Menú Festival 75€ (hay otro menú a 58€. No hay carta).

«Pan do caminho» (trigo-centeno) excelente , servido ahora con mantequilla de algas (antes era mantequilla ahumada). (Esa bolsita de cartón para el pan nunca me ha convencido…)

No pensaba que «ostra-berenjena» funcionara tan bien. Gracias, tal vez, a los dados de la solanácea semi cocinada y encurtida (no cruda).

El sabor tostado del crujiente de semilla, algo invasivo, se podría reducir un poco.

Solo el tomate Cor de Bou de Can Fisas era de 10. El aroma floral sumaba. Y la gambita no podía restar he he.

Acidez de la levadura y dulzor concentrado de la glace. Una holandesa que, en el siglo pasado, hubiera recibido un nombre como la Bearnesa (estagón), la Maltesa (naranja), la Choron (tomate), la Foyot (bearnesa con glace de carne). ¿Y aquí? ¿Jugamos a bautizarla? ¿Holandesa Panadera?

Creo que era panchino pero sin el azúcar que suele llevar en la fórmula. Esta técnica de Disfrutar está triunfando.

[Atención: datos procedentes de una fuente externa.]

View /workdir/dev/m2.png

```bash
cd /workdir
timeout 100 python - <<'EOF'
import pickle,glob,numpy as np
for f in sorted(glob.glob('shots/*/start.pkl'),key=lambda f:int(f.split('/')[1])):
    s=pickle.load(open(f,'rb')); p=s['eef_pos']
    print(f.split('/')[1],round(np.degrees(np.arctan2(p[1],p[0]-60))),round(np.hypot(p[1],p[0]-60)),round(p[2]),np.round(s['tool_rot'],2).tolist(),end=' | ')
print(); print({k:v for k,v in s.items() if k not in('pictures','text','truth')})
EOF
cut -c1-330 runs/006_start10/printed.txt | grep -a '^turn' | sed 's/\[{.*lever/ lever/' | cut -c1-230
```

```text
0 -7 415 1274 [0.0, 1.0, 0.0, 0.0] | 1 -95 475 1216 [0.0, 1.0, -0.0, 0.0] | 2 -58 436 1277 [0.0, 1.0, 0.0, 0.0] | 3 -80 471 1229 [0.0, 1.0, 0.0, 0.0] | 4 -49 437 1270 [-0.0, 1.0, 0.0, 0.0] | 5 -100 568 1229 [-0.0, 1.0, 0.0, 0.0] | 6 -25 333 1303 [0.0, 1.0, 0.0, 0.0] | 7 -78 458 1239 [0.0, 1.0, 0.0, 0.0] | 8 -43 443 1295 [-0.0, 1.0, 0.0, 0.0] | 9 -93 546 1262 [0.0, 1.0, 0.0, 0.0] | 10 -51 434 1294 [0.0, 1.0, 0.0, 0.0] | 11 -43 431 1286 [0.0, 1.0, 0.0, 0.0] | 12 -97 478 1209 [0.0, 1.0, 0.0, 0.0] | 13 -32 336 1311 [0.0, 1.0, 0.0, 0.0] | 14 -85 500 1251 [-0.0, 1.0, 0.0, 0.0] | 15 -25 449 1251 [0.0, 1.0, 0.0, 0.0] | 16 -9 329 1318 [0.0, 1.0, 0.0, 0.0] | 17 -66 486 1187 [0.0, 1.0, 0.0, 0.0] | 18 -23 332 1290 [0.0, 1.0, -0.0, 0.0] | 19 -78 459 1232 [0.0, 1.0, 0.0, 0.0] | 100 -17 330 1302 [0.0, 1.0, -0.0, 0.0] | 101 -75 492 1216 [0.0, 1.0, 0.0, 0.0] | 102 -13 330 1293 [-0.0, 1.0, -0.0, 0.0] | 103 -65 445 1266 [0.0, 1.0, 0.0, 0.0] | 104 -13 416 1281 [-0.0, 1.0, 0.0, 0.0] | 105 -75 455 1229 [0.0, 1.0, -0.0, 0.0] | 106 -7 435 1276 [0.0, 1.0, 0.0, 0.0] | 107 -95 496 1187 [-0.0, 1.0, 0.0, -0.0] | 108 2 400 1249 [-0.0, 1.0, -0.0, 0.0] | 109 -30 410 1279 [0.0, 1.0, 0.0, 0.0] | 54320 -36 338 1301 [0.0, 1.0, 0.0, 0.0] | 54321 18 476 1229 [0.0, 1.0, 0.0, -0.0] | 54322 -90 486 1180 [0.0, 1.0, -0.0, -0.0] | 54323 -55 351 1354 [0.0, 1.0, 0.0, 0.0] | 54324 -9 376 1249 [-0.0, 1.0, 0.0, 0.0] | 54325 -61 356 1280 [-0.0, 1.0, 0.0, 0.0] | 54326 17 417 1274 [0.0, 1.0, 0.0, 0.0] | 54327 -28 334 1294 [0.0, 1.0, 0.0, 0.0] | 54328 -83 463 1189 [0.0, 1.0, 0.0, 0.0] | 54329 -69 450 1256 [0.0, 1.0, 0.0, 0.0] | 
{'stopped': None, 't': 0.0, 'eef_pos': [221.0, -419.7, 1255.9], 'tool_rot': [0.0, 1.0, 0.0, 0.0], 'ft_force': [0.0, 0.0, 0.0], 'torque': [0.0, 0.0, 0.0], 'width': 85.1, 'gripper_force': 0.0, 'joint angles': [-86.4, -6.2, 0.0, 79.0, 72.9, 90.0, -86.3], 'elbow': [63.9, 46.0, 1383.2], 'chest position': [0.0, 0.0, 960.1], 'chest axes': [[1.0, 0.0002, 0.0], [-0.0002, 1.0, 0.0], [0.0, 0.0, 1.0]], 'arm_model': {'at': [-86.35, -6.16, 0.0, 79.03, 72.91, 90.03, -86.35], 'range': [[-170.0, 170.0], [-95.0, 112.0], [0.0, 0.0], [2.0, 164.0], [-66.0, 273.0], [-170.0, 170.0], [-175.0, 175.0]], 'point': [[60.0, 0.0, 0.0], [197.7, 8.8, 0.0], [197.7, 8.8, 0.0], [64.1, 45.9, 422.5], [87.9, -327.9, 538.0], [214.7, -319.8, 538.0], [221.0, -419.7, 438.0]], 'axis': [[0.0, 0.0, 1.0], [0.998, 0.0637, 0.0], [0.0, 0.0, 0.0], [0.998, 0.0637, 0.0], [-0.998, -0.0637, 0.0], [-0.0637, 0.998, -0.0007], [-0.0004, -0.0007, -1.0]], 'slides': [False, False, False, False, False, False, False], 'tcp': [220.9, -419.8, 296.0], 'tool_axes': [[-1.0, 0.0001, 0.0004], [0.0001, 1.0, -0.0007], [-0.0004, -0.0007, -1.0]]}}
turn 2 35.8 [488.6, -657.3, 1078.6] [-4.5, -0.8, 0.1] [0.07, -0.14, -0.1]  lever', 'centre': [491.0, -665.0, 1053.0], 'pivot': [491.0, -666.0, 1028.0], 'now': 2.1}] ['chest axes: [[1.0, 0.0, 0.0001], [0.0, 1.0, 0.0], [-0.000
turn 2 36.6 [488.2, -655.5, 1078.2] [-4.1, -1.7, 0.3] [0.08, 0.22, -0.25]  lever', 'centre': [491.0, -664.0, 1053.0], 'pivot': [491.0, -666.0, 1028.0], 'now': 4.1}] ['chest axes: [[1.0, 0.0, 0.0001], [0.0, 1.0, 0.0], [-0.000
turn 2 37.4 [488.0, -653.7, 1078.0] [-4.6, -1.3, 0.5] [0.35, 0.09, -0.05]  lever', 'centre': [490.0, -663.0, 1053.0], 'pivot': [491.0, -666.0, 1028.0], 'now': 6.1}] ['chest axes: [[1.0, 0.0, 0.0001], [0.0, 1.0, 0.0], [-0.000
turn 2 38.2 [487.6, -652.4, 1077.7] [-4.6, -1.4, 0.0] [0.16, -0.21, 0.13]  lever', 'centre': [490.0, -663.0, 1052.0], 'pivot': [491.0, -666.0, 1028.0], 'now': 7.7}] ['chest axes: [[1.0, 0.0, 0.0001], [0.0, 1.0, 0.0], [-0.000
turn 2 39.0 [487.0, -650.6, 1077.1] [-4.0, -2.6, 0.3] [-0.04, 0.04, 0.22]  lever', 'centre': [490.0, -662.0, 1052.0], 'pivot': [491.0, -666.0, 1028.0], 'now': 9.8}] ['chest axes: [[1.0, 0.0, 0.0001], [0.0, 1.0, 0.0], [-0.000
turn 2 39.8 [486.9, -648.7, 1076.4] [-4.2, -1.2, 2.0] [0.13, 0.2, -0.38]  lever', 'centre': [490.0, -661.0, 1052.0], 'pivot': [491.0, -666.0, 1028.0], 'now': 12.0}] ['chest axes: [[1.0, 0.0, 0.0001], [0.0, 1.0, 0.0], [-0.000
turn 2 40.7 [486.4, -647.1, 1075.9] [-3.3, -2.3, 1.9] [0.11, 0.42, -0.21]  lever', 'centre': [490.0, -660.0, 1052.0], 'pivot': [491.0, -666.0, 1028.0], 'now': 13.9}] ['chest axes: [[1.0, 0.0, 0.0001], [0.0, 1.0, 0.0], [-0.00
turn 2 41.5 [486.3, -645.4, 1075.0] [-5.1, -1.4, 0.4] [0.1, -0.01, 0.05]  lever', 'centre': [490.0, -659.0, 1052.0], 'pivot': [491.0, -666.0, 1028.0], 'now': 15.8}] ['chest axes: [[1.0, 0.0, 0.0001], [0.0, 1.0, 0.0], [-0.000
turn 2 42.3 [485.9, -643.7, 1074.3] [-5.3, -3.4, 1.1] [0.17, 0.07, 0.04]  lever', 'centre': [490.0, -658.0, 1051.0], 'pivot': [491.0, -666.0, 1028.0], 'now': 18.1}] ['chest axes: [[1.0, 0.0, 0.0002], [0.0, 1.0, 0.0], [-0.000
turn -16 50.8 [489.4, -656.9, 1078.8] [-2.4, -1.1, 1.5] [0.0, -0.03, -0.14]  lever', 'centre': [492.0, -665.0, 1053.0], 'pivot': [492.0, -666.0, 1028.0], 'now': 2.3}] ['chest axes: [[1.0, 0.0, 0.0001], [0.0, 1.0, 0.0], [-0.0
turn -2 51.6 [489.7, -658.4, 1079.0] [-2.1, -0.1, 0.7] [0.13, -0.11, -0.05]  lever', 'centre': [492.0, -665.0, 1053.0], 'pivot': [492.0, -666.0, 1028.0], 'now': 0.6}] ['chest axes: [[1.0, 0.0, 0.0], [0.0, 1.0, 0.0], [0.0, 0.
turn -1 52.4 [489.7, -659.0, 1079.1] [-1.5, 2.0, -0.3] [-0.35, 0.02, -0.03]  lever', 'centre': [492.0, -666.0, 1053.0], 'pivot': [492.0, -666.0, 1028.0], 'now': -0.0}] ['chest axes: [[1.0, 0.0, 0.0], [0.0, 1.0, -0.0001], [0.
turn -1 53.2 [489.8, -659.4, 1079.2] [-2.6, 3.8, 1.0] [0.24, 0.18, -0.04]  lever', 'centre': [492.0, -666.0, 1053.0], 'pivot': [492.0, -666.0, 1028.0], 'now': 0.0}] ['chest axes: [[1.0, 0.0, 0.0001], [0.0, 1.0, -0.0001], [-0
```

Plato que termina el menú en las cenas.

Arroz en un punto perfecto y la gamba casi cruda. ¿Por qué no dejar la gamba pelada, aunque sea con la cabeza? «Sin trabajo» para el comensal. Sino, sería conveniente traerle una toallita.

Plato que termina el menú en los almuerzos. Habiendome gustado la pularda escabechada, este arroz sería, para mi sería, motivo para venir a almorzar.

Me gustó particularmente la textura elástica de la espuma.

Tal vez demasiados ingredientes y demasiada cantidad y densidad en el pastel. En cambio, hacía falta más sorbete.

Me gustó la atención en el vino. Raquel, nueva incorporación en el equipo de sala, pero con buen bagaje profesional (este último año en Hermanos Torres), me encontró dos que me gustaron. Las Rías Baixas me gustan tanto en blancos como en tintos.

Reapertura el 21 de agosto, después de unos días de vacaciones.